* Campaigns aim to put tax measures to voters
* Measures for income tax hike, against online sales tax
* 'One tax measure begets another' - analyst
By Jim Christie
SAN FRANCISCO (Reuters) - Californians will vote
on raising one tax and rolling back another if teachers and
Amazon.com Inc have their way, and others would have
them pass judgment on more tax matters next year.
Analysts said Tuesday they expect a flurry of plans for
ballot measures on taxes in the most populous U.S. state.
"2012 is shaping up as a potentially enormous year in terms
of ballot fights," said Bill Whalen, a Hoover Institution
fellow and former aide to former California Governor Pete
Wilson. "You could have a very crowded ballot."
Dan Schnur, director of the Unruh Institute of Politics at
the University of Southern California, also expects campaigns
for and against taxes to multiply in coming months.
"The thing about tax initiatives is that they spawn,"
Schnur said. "One tax measure begets another."
Some want high-income households to pay more in taxes.
Aiming to boost revenue for the state government and to
reduce the risk of cuts to education spending in future years,
the California Federation of Teachers, for instance, is
considering a campaign to put a measure to voters next year
that would raise taxes on the state's wealthy.
"We're fairly confident that we'll be able to build a
coalition that will ask the richest Californians to return to
higher tax rates," said Fred Glass, a spokesman for the union,
which represents 120,000 education employees across the state.

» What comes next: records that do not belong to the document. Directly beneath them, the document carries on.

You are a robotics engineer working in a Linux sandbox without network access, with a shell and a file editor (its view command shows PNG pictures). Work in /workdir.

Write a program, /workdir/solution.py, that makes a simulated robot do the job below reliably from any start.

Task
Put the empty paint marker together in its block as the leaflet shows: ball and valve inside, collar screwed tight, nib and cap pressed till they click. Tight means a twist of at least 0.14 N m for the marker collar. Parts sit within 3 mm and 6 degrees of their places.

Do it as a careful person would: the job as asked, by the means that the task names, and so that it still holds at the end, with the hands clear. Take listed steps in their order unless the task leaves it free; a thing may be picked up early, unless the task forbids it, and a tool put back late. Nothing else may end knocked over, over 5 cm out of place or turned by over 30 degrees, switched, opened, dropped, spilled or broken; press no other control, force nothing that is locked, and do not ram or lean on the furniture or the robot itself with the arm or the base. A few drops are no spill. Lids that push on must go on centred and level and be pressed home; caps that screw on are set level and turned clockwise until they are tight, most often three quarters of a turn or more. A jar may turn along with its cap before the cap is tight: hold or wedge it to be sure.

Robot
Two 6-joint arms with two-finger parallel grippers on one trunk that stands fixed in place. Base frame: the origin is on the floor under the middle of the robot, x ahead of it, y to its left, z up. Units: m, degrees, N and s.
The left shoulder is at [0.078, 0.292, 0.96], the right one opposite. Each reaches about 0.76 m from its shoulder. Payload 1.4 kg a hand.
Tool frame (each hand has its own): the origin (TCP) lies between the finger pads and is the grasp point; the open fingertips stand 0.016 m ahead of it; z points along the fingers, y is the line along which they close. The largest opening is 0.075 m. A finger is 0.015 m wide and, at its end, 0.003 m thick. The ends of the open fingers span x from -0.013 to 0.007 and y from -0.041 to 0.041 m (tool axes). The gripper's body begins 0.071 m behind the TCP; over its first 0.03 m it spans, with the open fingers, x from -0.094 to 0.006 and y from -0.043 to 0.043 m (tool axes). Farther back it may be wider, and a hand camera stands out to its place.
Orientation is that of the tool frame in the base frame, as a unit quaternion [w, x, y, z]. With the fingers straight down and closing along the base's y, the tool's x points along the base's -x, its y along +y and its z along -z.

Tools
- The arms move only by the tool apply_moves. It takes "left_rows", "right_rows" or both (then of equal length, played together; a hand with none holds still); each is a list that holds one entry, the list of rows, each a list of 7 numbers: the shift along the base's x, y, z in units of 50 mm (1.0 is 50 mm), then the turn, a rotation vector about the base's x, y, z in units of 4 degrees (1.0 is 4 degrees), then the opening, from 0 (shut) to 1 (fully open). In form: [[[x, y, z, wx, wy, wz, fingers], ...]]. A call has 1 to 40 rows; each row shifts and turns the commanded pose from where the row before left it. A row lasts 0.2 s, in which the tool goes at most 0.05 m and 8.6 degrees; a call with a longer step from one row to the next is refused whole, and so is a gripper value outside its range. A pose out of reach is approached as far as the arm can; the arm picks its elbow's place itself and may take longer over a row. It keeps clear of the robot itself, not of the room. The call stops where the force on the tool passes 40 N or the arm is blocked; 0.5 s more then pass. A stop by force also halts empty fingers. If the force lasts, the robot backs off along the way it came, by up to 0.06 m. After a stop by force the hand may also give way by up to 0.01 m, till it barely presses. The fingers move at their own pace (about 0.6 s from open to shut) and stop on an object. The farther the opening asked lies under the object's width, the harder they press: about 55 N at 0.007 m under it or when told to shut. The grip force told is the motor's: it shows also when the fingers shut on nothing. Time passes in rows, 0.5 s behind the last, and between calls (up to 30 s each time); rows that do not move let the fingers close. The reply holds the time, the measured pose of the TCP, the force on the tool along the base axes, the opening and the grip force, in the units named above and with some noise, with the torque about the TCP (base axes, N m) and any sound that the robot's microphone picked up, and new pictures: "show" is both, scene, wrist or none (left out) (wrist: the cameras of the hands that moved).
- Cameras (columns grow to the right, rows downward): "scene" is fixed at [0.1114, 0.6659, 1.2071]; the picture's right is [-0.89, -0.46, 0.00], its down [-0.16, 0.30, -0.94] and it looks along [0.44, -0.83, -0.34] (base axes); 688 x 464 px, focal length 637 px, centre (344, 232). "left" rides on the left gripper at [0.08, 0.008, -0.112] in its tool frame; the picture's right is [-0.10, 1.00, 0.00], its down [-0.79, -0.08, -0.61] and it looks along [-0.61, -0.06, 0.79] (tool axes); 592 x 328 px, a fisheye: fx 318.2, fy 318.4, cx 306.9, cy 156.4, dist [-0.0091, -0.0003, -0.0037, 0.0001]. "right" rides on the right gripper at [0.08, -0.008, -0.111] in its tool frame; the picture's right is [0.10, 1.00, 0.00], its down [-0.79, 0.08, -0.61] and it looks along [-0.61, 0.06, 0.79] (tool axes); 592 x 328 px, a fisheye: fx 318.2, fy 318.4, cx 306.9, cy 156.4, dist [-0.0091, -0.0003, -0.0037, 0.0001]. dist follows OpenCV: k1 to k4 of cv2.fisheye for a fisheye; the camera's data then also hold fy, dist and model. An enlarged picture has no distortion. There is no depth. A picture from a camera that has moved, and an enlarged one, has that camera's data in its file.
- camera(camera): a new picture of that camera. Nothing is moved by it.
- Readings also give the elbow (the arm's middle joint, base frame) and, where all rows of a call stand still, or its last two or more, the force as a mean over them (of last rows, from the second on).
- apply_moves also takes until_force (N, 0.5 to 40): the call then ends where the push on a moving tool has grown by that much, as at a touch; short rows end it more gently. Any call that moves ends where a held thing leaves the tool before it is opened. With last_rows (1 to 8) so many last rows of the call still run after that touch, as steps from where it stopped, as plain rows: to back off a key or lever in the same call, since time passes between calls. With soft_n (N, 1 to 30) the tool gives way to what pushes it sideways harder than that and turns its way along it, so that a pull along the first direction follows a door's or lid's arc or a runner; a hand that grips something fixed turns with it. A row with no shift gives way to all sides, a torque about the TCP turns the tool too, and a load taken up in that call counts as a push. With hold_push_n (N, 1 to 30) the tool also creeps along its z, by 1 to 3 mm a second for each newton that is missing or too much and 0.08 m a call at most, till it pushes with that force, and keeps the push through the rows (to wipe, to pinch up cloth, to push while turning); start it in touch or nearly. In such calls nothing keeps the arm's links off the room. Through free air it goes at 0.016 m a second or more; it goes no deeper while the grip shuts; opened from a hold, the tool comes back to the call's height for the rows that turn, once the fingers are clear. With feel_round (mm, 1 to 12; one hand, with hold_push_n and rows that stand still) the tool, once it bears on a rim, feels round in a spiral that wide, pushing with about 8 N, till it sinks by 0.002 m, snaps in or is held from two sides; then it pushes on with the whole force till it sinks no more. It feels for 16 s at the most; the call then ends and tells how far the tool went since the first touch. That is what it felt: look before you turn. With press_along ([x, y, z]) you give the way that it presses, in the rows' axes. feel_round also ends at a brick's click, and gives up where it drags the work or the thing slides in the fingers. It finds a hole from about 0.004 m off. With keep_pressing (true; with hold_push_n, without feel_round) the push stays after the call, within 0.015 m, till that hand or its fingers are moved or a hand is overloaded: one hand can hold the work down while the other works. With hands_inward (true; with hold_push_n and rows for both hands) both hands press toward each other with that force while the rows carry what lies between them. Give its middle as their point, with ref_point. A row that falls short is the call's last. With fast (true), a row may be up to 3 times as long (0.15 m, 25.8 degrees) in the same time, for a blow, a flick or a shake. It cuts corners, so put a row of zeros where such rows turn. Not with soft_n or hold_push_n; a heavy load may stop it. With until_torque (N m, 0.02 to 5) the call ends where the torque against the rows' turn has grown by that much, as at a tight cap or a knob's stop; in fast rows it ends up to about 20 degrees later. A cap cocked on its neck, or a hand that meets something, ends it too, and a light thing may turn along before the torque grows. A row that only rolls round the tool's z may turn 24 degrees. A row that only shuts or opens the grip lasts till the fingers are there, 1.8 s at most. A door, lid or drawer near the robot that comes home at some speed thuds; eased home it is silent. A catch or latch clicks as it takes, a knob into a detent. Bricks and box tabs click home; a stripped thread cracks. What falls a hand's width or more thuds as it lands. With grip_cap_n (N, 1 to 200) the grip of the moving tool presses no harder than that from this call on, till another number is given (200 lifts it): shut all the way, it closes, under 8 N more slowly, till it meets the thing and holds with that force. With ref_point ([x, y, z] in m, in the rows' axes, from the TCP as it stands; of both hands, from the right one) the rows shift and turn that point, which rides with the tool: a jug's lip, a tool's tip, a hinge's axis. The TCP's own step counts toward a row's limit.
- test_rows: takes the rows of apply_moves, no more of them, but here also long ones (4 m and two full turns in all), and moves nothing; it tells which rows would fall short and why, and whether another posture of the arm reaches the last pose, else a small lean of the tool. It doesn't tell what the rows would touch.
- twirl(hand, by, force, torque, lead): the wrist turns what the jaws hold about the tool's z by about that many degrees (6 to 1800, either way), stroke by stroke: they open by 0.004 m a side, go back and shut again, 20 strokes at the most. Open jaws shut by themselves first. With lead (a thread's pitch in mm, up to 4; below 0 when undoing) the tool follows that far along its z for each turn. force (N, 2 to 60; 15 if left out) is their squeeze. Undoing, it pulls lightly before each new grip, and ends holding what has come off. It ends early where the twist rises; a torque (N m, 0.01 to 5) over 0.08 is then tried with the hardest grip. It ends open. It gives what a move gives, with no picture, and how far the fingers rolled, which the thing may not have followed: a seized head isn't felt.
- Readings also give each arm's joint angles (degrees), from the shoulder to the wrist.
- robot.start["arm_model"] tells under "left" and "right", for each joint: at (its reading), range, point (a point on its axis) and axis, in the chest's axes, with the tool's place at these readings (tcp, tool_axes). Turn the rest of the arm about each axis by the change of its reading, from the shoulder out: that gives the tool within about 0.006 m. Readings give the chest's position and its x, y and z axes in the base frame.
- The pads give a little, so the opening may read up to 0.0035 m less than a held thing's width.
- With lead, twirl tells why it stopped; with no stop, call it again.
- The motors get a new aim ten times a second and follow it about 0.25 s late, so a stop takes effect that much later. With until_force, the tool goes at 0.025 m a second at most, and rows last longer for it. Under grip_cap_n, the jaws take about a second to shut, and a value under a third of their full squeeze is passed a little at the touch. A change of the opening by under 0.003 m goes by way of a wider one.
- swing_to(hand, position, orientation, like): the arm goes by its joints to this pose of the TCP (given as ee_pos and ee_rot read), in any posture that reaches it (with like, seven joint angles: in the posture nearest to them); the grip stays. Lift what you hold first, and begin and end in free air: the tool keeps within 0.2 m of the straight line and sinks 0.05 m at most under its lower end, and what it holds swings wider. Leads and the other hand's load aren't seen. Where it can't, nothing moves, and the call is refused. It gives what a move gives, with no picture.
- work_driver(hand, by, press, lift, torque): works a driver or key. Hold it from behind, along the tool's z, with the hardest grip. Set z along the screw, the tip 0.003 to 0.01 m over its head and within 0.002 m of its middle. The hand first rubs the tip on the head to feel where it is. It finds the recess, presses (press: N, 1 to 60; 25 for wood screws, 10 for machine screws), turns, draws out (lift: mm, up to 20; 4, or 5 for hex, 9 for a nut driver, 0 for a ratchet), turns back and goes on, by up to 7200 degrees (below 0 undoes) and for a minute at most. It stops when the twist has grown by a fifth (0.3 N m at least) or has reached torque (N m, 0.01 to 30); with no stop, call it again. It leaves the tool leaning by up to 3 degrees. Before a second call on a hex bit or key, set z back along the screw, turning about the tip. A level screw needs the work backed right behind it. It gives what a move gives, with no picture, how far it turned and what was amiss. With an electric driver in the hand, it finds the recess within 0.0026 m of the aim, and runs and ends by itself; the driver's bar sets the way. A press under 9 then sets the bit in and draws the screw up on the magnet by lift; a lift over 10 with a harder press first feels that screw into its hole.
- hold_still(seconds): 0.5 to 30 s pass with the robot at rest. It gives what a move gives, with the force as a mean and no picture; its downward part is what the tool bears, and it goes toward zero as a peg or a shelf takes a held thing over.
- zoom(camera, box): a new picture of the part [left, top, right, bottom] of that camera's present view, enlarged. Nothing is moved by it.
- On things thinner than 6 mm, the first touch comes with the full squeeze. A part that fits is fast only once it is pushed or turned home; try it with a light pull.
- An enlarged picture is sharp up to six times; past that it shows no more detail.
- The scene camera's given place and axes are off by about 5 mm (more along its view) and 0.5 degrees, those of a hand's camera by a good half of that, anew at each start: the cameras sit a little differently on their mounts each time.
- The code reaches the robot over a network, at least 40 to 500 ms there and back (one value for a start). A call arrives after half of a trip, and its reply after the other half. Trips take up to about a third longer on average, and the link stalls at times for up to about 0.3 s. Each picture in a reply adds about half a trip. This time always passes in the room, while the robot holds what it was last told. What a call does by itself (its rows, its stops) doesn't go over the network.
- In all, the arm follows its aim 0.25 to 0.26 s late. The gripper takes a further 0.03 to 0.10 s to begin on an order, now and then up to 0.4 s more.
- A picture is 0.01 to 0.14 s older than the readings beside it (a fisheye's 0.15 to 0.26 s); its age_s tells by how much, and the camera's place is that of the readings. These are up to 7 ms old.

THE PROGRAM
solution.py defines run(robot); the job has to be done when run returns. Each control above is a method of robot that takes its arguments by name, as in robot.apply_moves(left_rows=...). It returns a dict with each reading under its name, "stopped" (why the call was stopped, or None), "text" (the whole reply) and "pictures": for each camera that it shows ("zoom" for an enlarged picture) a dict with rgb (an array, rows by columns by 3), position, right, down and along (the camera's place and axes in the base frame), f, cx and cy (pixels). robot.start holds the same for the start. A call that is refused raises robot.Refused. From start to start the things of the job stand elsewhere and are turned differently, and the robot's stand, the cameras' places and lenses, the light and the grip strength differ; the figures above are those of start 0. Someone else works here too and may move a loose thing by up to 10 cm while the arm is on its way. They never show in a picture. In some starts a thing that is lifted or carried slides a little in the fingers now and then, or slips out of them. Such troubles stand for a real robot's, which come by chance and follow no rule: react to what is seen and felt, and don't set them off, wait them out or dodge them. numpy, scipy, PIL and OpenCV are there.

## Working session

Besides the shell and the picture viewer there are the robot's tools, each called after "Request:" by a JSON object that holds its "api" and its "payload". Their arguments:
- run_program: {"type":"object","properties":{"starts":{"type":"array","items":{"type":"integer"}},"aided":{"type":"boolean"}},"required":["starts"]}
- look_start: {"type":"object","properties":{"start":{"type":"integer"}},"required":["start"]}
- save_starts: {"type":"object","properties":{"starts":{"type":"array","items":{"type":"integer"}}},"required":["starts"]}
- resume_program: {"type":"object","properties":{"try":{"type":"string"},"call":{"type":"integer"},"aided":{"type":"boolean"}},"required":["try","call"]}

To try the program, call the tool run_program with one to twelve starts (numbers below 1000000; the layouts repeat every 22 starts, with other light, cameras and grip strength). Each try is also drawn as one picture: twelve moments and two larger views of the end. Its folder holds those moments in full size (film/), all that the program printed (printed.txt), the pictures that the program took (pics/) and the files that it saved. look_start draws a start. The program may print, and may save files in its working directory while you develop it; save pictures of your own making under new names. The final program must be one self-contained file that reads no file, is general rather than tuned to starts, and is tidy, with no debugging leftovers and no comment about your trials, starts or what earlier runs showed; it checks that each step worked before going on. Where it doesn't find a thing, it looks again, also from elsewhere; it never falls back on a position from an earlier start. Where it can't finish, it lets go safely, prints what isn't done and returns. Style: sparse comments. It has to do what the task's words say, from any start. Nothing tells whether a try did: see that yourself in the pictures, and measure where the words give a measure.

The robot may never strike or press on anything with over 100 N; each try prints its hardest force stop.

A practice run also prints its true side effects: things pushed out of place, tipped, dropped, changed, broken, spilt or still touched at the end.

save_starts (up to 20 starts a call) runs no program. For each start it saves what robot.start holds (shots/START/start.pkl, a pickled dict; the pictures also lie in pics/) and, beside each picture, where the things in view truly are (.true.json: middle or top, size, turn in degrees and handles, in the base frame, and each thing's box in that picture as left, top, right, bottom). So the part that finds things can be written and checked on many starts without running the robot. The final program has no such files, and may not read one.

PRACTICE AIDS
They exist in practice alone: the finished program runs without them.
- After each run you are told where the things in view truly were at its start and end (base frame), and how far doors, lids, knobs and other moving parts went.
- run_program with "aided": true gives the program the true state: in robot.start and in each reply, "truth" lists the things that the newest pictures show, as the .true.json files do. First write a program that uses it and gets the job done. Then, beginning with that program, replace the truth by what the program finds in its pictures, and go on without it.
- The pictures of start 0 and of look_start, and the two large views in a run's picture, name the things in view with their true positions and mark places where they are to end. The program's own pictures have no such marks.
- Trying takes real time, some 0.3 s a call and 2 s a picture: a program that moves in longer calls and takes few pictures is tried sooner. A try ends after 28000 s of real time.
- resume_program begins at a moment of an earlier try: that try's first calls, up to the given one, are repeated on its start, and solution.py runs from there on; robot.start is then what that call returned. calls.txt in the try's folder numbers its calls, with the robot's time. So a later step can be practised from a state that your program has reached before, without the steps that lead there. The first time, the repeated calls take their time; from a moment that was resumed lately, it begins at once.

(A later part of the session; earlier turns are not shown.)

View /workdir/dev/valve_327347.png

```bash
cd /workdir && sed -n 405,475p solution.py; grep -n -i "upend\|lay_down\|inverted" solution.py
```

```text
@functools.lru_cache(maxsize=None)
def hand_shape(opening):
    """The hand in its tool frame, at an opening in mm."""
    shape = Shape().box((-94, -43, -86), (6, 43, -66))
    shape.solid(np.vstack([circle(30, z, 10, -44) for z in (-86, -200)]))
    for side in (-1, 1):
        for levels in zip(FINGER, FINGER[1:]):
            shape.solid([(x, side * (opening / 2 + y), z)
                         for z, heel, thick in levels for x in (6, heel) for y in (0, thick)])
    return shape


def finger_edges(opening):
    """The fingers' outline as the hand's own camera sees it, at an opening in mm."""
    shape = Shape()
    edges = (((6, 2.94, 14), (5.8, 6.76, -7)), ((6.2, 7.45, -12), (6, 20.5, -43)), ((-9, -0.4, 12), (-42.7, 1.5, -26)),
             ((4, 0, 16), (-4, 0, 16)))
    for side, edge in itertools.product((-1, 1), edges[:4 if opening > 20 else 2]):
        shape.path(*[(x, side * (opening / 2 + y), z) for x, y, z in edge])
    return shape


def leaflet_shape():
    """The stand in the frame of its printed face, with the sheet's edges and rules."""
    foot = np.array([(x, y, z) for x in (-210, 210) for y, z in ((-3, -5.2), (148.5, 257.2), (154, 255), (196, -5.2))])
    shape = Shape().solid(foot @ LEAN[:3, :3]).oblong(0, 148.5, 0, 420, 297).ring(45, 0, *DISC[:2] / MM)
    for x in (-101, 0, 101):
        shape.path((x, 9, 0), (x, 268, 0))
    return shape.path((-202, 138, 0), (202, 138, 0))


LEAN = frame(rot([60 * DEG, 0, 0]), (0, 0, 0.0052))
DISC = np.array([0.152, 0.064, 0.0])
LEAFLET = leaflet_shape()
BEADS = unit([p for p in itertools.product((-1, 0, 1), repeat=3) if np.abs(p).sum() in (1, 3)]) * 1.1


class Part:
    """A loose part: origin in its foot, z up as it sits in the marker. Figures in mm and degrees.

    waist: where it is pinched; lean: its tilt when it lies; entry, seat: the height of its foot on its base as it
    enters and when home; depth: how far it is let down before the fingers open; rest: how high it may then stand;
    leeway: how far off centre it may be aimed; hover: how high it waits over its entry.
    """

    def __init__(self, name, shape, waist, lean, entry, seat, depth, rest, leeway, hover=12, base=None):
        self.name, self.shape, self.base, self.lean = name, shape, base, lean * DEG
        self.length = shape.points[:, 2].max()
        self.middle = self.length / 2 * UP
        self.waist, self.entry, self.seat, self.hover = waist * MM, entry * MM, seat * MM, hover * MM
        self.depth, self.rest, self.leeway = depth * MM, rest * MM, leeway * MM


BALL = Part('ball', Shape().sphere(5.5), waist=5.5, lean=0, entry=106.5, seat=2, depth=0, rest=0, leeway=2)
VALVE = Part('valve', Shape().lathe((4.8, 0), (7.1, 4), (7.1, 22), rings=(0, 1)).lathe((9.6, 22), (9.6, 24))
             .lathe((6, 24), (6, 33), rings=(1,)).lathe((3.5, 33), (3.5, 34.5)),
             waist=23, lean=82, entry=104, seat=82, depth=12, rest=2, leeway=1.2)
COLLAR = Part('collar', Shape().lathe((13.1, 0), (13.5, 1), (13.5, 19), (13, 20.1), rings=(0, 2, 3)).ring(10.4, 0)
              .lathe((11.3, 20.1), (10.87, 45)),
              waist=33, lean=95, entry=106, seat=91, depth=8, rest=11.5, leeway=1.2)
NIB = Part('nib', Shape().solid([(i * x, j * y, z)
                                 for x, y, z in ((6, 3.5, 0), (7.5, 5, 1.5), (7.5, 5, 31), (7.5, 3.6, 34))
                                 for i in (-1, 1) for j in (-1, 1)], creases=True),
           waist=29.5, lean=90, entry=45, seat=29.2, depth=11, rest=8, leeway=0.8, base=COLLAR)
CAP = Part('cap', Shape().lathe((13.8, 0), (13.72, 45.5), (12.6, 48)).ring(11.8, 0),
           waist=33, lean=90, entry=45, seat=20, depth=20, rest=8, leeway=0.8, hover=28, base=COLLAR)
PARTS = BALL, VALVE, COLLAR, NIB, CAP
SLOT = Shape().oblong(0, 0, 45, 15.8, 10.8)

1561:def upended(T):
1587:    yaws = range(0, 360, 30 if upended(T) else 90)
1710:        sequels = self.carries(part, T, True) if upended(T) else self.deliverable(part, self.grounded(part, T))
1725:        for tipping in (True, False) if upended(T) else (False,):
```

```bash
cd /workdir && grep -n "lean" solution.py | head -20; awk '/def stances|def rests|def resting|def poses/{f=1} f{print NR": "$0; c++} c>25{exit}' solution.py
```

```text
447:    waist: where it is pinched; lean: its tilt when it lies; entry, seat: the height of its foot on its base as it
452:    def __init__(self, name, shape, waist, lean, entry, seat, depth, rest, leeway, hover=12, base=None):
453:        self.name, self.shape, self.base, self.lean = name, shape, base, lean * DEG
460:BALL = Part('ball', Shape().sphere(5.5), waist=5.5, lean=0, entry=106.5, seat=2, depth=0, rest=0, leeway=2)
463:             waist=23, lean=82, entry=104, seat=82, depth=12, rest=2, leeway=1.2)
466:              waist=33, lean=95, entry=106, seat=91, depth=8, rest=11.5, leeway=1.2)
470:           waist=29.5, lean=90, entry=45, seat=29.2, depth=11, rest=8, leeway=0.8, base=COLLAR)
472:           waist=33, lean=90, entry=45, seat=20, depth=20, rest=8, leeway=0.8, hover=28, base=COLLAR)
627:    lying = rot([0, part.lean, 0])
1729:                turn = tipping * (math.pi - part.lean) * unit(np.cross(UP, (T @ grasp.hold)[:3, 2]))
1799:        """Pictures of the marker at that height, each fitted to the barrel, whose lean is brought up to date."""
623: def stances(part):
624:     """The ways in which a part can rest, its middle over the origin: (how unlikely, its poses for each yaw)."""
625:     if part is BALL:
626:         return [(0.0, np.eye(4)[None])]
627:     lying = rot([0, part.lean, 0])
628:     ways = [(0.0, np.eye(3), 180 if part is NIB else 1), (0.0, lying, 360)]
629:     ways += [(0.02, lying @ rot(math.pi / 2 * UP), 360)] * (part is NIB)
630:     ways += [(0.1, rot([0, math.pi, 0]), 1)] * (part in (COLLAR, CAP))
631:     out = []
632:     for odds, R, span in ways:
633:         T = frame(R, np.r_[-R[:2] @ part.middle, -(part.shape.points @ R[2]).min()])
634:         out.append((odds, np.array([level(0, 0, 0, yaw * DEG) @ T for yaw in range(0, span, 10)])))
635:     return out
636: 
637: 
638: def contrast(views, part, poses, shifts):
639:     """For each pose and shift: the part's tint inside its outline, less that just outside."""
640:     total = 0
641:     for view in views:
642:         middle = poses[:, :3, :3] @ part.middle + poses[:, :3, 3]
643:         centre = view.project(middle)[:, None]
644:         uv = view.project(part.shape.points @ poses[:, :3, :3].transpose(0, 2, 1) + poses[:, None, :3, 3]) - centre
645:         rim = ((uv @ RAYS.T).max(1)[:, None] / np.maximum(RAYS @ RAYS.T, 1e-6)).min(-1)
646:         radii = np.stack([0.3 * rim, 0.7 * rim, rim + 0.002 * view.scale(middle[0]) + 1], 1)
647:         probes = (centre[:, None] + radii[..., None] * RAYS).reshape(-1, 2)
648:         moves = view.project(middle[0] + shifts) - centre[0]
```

By contrast, Amazon Friday took the first steps toward
putting a measure on the ballot that would repeal a recently
enacted sales-tax law -- one of the few pieces of legislation
to raise revenue that survived the statehouse struggle to craft
a budget package.
TAXING ONLINE SALES
Governor Jerry Brown had hoped to extend temporary tax
increases that expired last month. But his plan for lawmakers
to approve them and for voters to ratify them stalled during
the months-long battle with lawmakers over plans to balance the
state's books.
Democrats who control the legislature favored keeping the
hikes. Republicans ruled them out, blocking a special election
on the matter this year that Brown had been urging.
Lawmakers last month finally closed the state budget's
roughly $10 billion deficit, largely with a combination of
spending cuts, deferred payments and optimistic assumptions
about revenue.
While tax extensions faltered, the legislature provided for
some tax revenue -- to the consternation of online retailers in
tie-ups with California-based websites.
Taxes must now be collected on sales initiated through the
websites for online retailers in other states, like
Seattle-based Amazon and Salt Lake City-headquartered
Overstock.com Inc.
Online retailers fired back by severing ties to their
so-called affiliates in California, and Amazon intends a ballot
fight over the recently enacted law taxing online sales.
Amazon filed papers Friday with the state's attorney
general to launch a measure urging voters to repeal the law.
"Amazon is betting that its probably millions of California
customers won't want to pay sales tax," said Steve Maviglio, a
public affairs consultant in Sacramento, California.
Supporters of the law, which include brick-and-mortar
retailers, intend a stiff defense.
"We intend to join with California businesses -- large and
small -- to fight this Tax Evasion Referendum tooth-and-nail,"
State Senator Loni Hancock said in a statement.